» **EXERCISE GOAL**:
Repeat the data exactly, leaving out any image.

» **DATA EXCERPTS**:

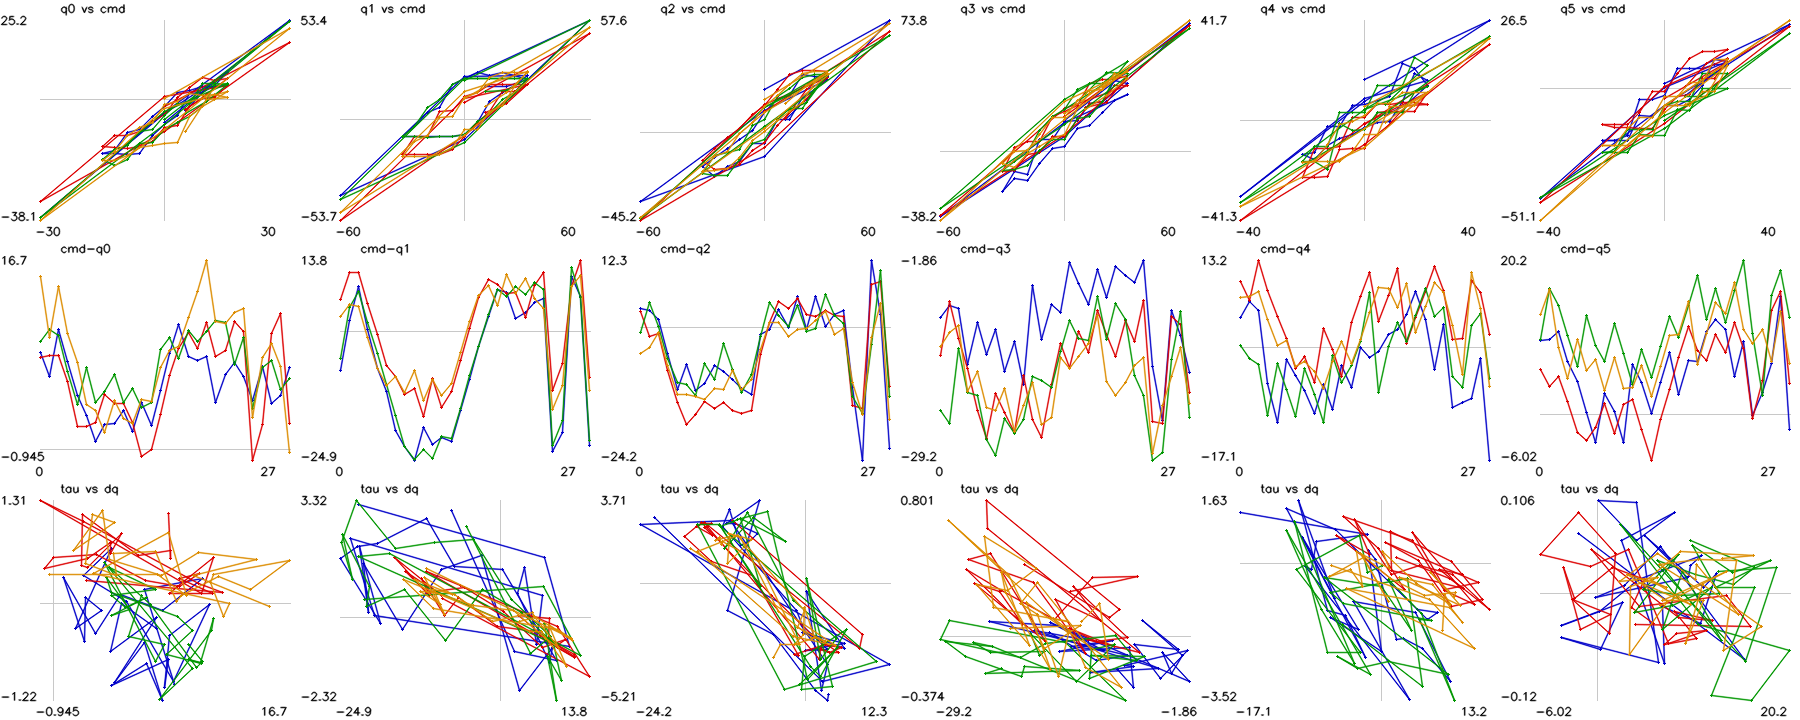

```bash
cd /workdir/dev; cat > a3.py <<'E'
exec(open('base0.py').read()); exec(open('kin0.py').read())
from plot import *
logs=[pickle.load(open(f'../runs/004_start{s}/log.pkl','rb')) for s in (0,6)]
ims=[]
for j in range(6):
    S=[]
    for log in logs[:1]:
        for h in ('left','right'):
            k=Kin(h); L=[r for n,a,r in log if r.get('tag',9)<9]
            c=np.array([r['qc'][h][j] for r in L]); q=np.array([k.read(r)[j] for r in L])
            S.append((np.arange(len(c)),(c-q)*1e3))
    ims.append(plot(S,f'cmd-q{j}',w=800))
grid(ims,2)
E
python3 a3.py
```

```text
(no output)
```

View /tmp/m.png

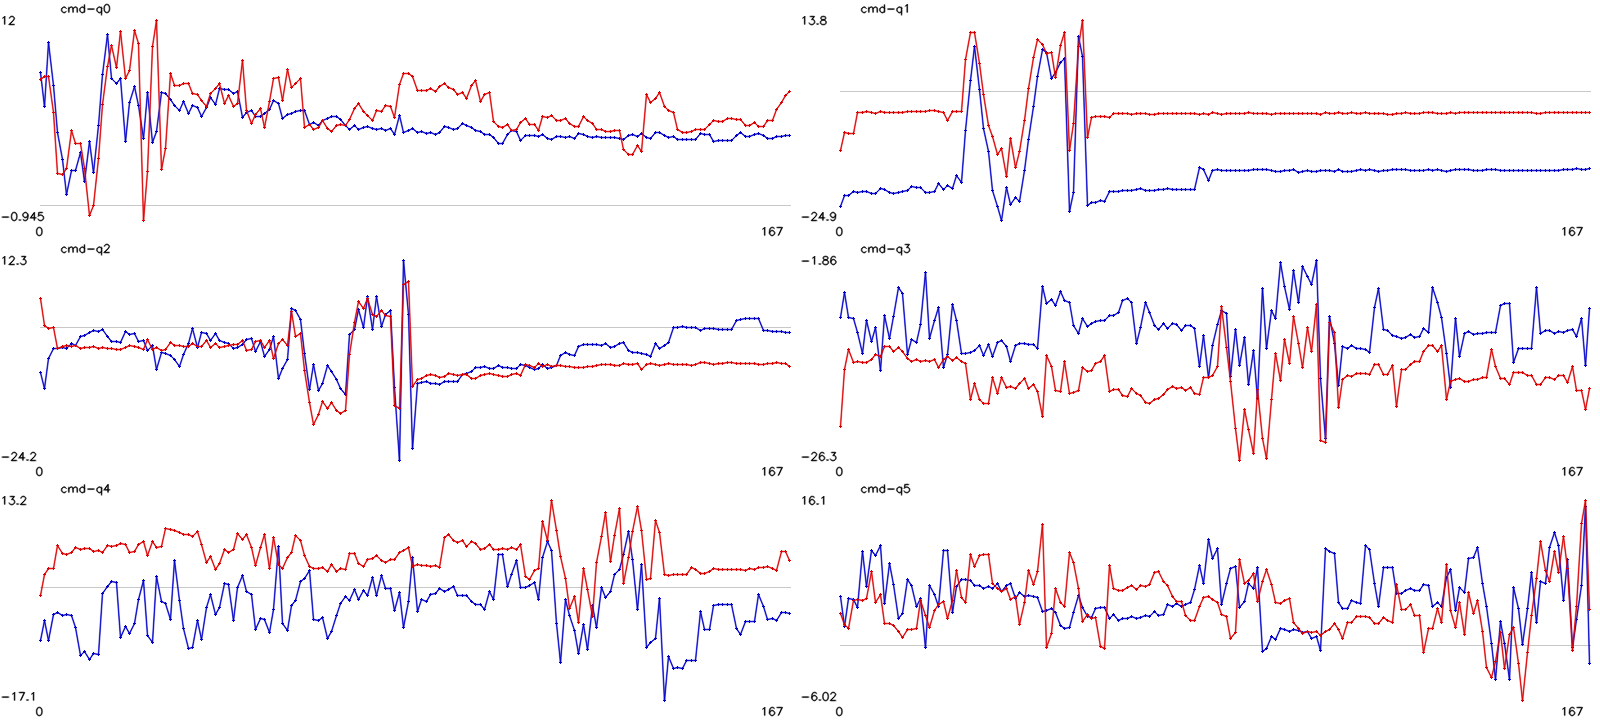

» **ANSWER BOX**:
```bash
cd /workdir/dev; cat > a3.py <<'E'
exec(open('base0.py').read()); exec(open('kin0.py').read())
from plot import *
logs=[pickle.load(open(f'../runs/004_start{s}/log.pkl','rb')) for s in (0,6)]
ims=[]
for j in range(6):
    S=[]
    for log in logs[:1]:
        for h in ('left','right'):
            k=Kin(h); L=[r for n,a,r in log if r.get('tag',9)<9]
            c=np.array([r['qc'][h][j] for r in L]); q=np.array([k.read(r)[j] for r in L])
            S.append((np.arange(len(c)),(c-q)*1e3))
    ims.append(plot(S,f'cmd-q{j}',w=800))
grid(ims,2)
E
python3 a3.py
```

```text
(no output)
```

View /tmp/m.png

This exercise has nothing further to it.